Atlantic senior writer Coates (The Beautiful Struggle: A Father, Two Sons, and an Unlikely Road to Manhood, 2008) offers this eloquent memoir as a letter to his teenage son, bearing witness to his own experiences and conveying passionate hopes for his son’s life. “I am wounded,” he writes. “I am marked by old codes, which shielded me in one world and then chained me in the next.” Coates grew up in the tough neighborhood of West Baltimore, beaten into obedience by his father. “I was a capable boy, intelligent and well-liked,” he remembers, “but powerfully afraid.” His life changed dramatically at Howard University, where his father taught and from which several siblings graduated.

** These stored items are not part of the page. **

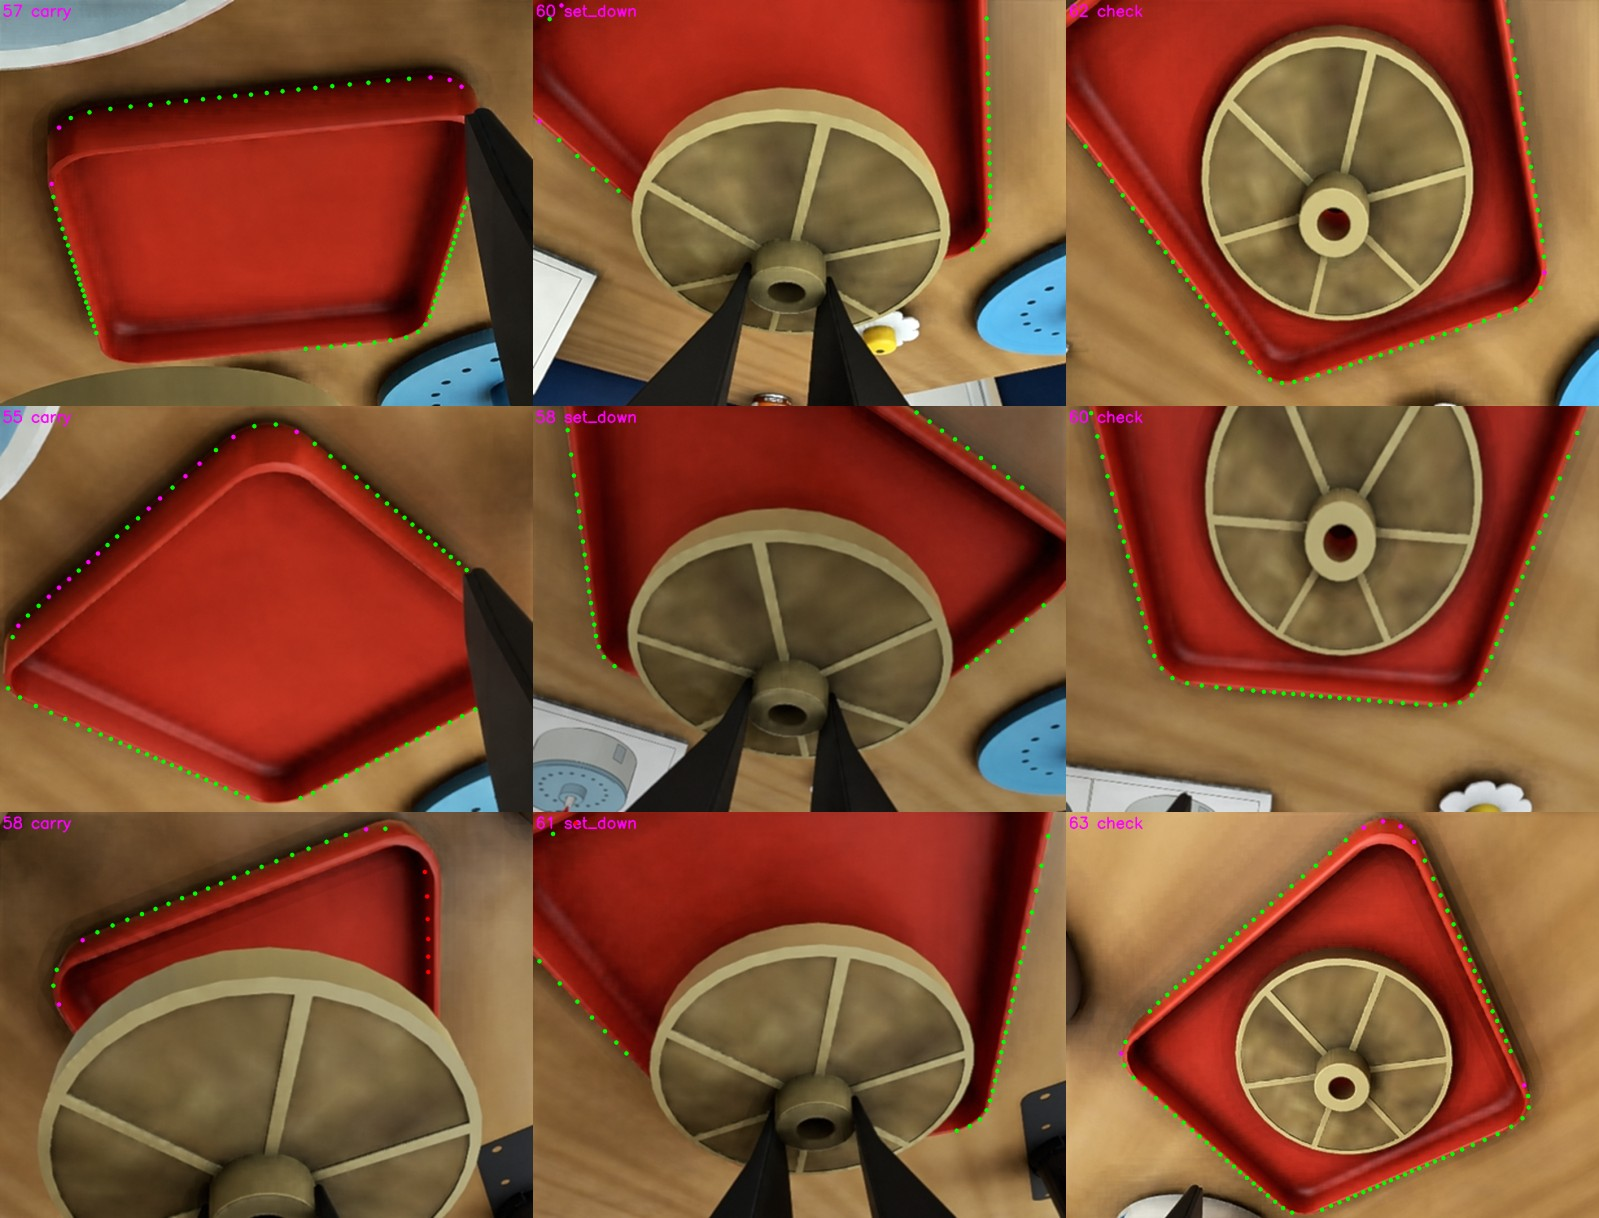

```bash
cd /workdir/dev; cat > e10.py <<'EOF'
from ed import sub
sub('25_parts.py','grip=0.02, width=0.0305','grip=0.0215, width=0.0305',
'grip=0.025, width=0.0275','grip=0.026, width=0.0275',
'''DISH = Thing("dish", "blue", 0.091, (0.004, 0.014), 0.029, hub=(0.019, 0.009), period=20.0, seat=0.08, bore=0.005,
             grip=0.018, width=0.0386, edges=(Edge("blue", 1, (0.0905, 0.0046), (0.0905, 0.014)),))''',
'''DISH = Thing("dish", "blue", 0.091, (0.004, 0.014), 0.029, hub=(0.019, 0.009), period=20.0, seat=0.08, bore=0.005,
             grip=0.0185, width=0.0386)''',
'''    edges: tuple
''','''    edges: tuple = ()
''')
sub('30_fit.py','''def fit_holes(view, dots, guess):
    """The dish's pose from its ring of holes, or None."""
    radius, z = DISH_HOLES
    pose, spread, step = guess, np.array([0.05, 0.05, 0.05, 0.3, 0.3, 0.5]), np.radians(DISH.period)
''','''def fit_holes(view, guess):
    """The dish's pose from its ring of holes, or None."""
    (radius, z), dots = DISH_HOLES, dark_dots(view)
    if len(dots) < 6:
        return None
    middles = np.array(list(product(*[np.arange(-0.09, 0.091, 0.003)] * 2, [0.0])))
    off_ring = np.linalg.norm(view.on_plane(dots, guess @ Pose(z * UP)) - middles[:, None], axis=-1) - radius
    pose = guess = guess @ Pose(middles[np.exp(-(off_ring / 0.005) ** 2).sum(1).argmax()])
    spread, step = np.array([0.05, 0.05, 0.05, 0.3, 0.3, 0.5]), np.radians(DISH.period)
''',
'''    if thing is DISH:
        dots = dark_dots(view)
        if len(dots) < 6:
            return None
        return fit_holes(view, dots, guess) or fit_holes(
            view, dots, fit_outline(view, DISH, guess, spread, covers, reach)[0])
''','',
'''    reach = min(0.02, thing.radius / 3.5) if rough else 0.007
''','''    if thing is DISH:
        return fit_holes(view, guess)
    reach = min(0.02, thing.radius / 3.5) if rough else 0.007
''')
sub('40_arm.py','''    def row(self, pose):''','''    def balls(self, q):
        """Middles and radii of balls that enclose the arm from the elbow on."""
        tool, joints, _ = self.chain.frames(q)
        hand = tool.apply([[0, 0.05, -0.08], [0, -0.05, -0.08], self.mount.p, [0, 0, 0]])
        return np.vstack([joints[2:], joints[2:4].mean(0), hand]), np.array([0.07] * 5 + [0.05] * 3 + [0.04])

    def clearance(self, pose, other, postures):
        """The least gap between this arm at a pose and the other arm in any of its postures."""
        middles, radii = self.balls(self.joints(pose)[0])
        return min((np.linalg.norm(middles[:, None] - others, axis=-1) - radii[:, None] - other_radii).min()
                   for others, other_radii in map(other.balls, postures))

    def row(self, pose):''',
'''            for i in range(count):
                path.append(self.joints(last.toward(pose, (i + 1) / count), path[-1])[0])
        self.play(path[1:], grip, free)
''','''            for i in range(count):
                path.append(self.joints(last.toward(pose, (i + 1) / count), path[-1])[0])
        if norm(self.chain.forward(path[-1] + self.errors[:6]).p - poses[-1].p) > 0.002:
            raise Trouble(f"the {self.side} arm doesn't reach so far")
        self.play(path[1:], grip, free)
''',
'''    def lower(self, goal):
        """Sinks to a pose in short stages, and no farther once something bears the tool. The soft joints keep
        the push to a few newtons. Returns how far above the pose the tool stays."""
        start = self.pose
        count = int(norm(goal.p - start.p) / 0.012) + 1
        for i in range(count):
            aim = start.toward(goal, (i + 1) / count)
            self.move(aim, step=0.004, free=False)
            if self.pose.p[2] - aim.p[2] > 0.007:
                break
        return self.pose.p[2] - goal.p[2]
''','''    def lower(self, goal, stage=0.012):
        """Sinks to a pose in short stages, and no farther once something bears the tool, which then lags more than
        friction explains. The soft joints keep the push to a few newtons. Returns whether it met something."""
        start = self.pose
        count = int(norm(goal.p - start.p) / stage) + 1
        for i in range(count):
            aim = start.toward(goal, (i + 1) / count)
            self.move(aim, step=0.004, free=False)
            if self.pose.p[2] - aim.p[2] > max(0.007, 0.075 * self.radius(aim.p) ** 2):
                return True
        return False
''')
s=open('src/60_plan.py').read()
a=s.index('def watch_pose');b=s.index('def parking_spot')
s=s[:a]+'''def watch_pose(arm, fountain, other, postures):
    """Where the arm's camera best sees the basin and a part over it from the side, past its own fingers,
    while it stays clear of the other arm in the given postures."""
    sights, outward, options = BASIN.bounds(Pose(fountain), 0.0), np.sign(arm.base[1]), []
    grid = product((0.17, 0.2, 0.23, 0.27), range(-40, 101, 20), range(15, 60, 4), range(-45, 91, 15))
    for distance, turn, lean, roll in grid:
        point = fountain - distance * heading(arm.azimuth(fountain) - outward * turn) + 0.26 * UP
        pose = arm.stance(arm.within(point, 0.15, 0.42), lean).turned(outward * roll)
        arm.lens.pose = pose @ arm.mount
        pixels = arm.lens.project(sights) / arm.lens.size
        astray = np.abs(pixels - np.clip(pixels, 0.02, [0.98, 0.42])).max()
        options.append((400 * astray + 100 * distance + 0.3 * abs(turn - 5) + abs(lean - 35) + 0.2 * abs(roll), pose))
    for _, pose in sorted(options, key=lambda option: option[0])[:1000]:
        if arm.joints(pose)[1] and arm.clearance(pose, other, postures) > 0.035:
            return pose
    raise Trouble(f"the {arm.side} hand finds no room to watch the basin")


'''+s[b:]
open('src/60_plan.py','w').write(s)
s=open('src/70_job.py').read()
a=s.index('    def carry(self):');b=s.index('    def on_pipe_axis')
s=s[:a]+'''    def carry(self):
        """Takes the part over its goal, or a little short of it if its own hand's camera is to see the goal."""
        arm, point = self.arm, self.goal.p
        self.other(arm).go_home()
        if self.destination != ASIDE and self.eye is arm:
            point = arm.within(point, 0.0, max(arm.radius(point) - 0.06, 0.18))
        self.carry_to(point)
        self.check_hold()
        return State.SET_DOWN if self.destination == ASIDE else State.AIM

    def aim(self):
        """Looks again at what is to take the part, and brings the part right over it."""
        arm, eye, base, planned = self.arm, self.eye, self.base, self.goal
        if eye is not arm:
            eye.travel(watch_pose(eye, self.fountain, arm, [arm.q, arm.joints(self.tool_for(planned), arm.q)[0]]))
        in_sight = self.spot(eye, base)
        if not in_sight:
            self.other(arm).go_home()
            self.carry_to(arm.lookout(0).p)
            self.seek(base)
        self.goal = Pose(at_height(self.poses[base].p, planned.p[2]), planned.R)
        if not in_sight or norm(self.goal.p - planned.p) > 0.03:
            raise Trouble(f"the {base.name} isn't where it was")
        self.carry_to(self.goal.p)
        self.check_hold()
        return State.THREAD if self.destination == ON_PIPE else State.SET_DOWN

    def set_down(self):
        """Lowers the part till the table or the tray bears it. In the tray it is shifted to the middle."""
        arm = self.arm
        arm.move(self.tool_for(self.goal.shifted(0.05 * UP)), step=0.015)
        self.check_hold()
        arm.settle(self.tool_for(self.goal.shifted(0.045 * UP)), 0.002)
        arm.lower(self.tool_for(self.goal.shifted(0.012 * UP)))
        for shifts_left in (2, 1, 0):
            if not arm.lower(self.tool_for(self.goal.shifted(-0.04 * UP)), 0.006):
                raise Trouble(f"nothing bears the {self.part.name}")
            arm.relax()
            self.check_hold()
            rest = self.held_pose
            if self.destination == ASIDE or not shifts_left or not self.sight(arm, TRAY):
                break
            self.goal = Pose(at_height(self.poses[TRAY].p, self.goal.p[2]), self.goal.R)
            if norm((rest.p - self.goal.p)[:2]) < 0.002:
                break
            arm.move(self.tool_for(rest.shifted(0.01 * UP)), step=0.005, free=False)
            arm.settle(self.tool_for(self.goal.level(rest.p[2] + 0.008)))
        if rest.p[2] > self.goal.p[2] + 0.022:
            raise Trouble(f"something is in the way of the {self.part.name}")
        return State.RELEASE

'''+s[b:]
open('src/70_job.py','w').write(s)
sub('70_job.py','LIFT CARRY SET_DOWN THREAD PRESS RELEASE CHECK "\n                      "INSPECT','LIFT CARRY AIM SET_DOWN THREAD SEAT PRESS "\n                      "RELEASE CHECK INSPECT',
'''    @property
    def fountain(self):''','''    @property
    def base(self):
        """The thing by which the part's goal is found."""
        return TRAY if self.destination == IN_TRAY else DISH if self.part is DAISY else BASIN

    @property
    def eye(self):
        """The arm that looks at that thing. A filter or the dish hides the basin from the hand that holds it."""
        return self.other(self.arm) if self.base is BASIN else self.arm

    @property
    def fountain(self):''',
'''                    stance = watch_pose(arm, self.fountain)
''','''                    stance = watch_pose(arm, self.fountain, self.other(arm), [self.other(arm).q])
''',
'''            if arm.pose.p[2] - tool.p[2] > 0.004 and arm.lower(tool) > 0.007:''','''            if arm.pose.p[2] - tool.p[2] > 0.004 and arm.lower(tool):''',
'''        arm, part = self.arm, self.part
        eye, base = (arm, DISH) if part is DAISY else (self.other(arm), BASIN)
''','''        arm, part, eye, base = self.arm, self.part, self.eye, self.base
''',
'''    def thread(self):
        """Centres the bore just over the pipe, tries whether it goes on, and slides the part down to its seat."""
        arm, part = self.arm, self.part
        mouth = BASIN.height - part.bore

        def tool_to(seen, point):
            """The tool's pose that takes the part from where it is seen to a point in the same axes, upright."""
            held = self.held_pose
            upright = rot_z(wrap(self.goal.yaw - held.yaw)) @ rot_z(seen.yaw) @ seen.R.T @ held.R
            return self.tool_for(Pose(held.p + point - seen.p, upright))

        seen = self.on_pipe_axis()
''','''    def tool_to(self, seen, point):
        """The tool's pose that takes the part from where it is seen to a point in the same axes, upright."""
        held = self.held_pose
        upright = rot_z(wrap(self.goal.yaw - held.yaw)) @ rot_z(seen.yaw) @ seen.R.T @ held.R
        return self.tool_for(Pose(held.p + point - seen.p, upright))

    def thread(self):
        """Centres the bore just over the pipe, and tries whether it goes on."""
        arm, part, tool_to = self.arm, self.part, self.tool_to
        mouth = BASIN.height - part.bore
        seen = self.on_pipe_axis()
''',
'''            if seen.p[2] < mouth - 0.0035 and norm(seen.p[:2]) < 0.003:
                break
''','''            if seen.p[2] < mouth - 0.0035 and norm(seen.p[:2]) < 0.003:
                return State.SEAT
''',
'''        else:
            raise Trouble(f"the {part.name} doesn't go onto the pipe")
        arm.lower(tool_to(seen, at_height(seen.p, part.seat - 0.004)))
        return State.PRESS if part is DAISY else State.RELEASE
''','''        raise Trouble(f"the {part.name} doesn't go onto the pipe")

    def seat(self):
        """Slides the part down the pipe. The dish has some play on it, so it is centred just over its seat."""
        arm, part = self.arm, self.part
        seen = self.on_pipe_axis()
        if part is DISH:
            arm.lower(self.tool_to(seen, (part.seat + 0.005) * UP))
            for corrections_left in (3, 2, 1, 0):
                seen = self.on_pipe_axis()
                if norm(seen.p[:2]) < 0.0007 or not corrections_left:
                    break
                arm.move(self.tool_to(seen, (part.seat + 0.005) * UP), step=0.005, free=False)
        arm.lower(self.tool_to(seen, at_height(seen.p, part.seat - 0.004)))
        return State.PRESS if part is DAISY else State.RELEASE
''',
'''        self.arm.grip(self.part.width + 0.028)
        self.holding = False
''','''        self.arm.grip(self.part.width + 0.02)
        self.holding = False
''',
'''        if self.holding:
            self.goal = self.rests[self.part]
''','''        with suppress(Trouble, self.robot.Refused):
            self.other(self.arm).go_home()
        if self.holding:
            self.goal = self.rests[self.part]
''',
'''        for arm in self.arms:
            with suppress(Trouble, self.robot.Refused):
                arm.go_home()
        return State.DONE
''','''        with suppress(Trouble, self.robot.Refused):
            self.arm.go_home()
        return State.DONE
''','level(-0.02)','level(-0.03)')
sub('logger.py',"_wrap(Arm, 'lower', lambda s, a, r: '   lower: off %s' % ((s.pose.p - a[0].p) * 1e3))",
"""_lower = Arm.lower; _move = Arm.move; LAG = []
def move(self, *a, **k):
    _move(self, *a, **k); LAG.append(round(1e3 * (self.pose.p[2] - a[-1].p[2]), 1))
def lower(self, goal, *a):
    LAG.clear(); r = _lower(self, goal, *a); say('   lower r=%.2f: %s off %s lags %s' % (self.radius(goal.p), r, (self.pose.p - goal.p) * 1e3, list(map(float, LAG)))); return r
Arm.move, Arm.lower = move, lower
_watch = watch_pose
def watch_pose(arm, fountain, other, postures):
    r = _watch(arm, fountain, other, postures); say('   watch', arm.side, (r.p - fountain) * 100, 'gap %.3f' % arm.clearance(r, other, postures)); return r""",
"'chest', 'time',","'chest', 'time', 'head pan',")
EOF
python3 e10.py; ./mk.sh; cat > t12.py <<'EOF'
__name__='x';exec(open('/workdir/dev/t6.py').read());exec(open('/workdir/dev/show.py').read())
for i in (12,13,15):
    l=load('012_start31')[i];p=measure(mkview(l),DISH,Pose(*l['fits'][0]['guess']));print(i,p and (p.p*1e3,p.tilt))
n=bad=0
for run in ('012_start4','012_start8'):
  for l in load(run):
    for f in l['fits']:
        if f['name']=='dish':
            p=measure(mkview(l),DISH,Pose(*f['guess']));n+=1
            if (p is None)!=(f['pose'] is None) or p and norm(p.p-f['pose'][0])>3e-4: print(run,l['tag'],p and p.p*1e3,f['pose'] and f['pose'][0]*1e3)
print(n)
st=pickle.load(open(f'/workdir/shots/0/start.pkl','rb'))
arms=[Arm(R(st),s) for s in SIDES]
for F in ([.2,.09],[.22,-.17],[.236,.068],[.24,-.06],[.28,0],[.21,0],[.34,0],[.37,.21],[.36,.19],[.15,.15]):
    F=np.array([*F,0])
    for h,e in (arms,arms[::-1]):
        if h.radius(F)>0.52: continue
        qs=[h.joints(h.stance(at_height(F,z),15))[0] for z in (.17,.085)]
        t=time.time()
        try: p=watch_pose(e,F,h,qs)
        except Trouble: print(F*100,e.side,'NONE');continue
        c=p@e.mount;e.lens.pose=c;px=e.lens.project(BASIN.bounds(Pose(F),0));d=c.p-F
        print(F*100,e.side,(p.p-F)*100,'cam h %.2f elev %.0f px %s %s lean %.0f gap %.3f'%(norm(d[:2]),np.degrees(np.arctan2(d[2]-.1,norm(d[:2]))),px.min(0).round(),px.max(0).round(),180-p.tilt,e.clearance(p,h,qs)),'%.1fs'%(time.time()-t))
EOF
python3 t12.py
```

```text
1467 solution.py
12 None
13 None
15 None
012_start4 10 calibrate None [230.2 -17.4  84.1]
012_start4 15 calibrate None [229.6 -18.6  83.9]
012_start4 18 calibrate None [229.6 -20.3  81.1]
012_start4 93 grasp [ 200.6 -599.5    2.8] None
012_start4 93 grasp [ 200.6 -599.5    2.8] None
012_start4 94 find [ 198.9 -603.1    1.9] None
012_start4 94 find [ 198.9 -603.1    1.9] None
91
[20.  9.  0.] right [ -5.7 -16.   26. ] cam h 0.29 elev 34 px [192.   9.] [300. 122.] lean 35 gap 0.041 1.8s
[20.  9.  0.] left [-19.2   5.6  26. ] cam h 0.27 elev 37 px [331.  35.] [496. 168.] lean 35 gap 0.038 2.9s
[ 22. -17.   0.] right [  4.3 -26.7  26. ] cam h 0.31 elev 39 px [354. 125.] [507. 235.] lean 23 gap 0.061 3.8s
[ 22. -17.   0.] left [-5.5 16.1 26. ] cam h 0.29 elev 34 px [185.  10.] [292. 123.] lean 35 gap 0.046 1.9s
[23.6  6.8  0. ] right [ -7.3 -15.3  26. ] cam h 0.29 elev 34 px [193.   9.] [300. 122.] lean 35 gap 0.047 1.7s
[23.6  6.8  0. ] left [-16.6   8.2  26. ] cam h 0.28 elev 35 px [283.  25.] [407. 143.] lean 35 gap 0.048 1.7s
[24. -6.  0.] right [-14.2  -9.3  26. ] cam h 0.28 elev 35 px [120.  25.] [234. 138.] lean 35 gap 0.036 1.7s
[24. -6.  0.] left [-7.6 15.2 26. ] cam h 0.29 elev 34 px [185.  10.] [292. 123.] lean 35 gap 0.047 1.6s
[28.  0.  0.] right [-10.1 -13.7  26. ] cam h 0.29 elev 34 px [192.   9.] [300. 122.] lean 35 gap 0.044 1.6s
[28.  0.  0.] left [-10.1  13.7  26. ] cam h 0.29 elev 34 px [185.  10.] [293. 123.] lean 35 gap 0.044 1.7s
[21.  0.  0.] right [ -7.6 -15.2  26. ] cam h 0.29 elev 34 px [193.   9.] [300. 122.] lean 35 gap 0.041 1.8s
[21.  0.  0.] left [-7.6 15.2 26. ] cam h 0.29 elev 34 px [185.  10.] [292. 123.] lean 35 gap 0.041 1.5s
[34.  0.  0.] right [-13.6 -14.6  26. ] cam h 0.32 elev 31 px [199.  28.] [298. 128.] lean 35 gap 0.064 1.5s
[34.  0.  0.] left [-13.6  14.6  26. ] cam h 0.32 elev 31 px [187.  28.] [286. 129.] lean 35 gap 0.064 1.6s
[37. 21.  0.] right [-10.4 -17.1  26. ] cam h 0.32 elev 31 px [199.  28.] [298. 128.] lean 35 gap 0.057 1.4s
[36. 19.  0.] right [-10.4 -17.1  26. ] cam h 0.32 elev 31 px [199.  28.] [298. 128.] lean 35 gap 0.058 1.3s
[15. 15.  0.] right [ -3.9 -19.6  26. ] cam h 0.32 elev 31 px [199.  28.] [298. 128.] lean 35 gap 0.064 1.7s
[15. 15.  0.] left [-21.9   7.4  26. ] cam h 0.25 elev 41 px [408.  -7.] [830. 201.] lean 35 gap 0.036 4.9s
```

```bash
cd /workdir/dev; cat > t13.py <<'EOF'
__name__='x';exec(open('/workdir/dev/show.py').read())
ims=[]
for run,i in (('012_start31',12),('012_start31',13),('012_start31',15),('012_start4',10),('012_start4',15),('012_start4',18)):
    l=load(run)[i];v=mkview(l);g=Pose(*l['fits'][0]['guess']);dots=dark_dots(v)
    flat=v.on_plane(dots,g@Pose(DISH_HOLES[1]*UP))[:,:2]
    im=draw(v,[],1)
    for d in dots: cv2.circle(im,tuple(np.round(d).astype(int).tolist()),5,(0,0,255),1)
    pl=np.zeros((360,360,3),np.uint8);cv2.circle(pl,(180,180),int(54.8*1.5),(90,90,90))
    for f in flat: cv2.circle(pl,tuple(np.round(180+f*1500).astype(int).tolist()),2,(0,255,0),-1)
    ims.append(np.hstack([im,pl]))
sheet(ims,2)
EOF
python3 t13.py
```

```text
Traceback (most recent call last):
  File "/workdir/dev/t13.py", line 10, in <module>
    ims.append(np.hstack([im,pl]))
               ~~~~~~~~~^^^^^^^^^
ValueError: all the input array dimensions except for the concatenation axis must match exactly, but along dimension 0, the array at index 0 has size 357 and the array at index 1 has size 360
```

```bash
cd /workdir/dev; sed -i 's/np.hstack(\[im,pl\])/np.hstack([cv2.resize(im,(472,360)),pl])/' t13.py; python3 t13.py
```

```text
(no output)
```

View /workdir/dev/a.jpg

Howard, he writes, “had always been one of the most critical gathering posts for black people.” He calls it The Mecca, and its faculty and his fellow students expanded his horizons, helping him to understand “that the black world was its own thing, more than a photo-negative of the people who believe they are white.” Coates refers repeatedly to whites’ insistence on their exclusive racial identity; he realizes now “that nothing so essentialist as race” divides people, but rather “the actual injury done by people intent on naming us, intent on believing that what they have named matters more than anything we could ever actually do.” After he married, the author’s world widened again in New York, and later in Paris, where he finally felt extricated from white America’s exploitative, consumerist dreams. He came to understand that “race” does not fully explain “the breach between the world and me,” yet race exerts a crucial force, and young blacks like his son are vulnerable and endangered by “majoritarian bandits.” Coates desperately wants his son to be able to live “apart from fear—even apart from me.”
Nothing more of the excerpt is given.